Computational biology

Computational biology

Computational biology is a young multidisciplinary field that combines computer science with statistics, physics, chemistry, and biology in order to analyze and understand complex biological systems – from single molecules to entire organisms and populations. 

Computational Biology: The Essential Foundation of Personalized Medicine 

Computational biology tools have become a significant part of ongoing biological research. For scientists from various disciplines, these tools allow for the study of biological phenomena that have been unknown until now. One of these disciplines is personalized medicine, which uses computational biology tools and techniques extensively in order to analyze the unique genetic structure of each patient and cross-reference such information with other medical data. 


For example, computational biology tools help identify genetic mutations that may contribute to the development of diseases, and facilitate the design of personalized treatment strategies based on each individual's unique data. This approach has the potential to change the way we diagnose and treat different diseases – from cancer and heart diseases to rare genetic disorders. 

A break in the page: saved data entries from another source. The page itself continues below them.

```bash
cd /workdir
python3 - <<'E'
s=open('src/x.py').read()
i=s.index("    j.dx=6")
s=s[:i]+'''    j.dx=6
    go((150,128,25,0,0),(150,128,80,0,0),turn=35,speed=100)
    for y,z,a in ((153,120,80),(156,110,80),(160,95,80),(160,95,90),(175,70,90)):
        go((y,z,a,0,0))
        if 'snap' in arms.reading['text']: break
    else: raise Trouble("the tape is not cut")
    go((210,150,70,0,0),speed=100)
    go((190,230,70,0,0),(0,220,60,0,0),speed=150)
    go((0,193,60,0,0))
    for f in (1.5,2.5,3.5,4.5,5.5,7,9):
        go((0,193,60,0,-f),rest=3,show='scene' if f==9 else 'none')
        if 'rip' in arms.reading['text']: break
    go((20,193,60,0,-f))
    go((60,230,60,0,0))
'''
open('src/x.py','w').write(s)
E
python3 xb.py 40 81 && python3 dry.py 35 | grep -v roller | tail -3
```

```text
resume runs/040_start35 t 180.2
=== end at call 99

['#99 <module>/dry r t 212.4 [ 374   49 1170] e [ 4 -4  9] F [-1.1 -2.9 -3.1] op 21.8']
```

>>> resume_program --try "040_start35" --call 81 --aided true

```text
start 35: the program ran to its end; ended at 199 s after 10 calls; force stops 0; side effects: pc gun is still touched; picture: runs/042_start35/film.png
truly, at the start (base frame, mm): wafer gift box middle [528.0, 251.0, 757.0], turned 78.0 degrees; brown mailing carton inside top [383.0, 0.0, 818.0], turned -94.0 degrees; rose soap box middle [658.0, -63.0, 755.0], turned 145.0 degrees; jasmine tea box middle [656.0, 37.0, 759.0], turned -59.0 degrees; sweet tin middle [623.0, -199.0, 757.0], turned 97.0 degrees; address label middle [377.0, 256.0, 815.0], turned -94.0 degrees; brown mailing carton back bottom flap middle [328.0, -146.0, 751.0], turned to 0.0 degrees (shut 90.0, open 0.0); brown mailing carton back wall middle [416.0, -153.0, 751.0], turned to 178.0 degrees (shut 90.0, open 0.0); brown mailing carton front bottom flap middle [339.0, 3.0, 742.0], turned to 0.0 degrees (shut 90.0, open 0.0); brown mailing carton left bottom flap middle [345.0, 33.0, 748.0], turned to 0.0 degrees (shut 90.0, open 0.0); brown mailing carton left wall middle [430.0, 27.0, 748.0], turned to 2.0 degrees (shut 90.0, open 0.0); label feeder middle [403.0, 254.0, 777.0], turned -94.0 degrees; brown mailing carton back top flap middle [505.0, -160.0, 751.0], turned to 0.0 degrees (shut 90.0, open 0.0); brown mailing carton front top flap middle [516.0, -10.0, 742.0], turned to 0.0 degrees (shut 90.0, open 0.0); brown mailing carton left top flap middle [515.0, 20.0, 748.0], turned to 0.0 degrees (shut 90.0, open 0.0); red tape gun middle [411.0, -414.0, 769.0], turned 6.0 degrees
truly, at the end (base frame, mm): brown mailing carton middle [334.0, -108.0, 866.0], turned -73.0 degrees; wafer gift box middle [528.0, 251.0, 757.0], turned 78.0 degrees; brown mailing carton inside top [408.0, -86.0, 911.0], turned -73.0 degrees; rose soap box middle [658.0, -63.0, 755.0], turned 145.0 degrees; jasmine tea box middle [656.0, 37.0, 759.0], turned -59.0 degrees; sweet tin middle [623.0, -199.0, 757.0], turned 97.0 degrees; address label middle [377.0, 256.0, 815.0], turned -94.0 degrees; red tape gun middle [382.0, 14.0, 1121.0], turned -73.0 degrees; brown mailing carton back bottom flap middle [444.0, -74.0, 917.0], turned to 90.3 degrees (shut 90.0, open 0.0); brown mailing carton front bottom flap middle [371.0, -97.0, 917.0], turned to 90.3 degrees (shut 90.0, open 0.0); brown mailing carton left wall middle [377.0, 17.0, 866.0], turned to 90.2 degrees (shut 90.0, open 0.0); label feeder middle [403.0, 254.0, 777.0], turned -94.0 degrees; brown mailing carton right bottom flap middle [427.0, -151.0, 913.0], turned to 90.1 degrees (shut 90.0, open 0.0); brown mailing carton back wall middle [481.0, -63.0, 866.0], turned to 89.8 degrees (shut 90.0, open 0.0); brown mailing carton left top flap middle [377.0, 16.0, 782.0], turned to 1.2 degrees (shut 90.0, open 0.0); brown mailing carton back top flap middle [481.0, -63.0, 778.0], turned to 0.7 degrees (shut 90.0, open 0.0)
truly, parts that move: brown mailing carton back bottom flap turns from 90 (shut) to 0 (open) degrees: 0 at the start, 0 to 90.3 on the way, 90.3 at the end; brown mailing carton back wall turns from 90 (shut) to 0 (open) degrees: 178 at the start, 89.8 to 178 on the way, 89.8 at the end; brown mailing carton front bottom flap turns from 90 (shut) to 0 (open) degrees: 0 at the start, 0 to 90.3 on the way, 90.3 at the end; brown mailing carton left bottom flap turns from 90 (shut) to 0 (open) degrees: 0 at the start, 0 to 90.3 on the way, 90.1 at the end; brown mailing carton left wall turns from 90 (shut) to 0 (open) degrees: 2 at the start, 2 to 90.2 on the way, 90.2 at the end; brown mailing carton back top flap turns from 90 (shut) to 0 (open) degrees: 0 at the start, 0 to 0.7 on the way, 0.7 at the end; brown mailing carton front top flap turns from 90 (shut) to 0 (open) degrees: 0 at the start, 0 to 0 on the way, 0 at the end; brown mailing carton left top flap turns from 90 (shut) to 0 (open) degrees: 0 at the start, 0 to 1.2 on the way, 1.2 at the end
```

In recent years, computational biology has made considerable progress in a wide range of research fields – from genetics and proteomics (the research of proteins) to systems biology and neuroscience. Artificial intelligence and machine learning tools have also been used in recent years to support research aimed at discovering and developing drugs and advanced imaging systems, helping scientists make significant discoveries and gain new insights regarding complex biological systems. 

At the Dangoor Center for Personalized Medicine at Bar-Ilan University, some of the leading researchers, doctors and computational biology scientists in Israel and around the world participate in groundbreaking research in the field of personalized medicine.  

Computational Biology in the Field of Genetics and Microorganisms 

Technological advances in the field of genetic sequencing and the vast amount of information gained from genome mapping projects can contribute to the early detection of diseases and allow the prediction of disease trajectory, as well as the personalization of medical treatment based on each individual's unique genomic information.  

Today's advanced technologies make it possible to map not only the genome of man, but also that of different organisms, such as bacteria, fungi or viruses – whether they cause diseases or exist in symbiosis with man. Understanding the processes that occur in these microbe populations, either in general or based on each individual’s genetic profile, has placed our researchers at the forefront of global scientific progress and led to several significant breakthroughs contributing to physical and mental health.      

Computational Biology in the Field of Immune System Research 

Our laboratories are engaged in the design of computational and statistical tools intended to systematically process and analyze biological data related to the immune system. Our studies reveal how a healthy immune system functions, as well as how bodies respond to various challenges such as infectious diseases, autoimmune diseases, aging and cancer.  

Using these tools, our researchers uncover previously unknown biological mechanisms and processes and gain insights that can be used in the future to develop lifesaving drugs and improve patients’ quality of life.  

Computational Biology in the Field of Disease and Pharmaceutical Research 

Our research also focuses on molecular aspects that characterize various diseases in humans, and traces how viruses, bacteria and parasites behave in the body. By combining structural, biophysical and biomechanical approaches with cell biology research, our scientists uncover the workings of protein structures and their interactions, thereby facilitating the introduction of new drugs for infectious diseases. 

In addition, computational biology contributes to the study of factors that influence interactions between biological systems and pharmaceutical substances, and helps predict the pharmacological profile of active substances in order to develop improved drugs.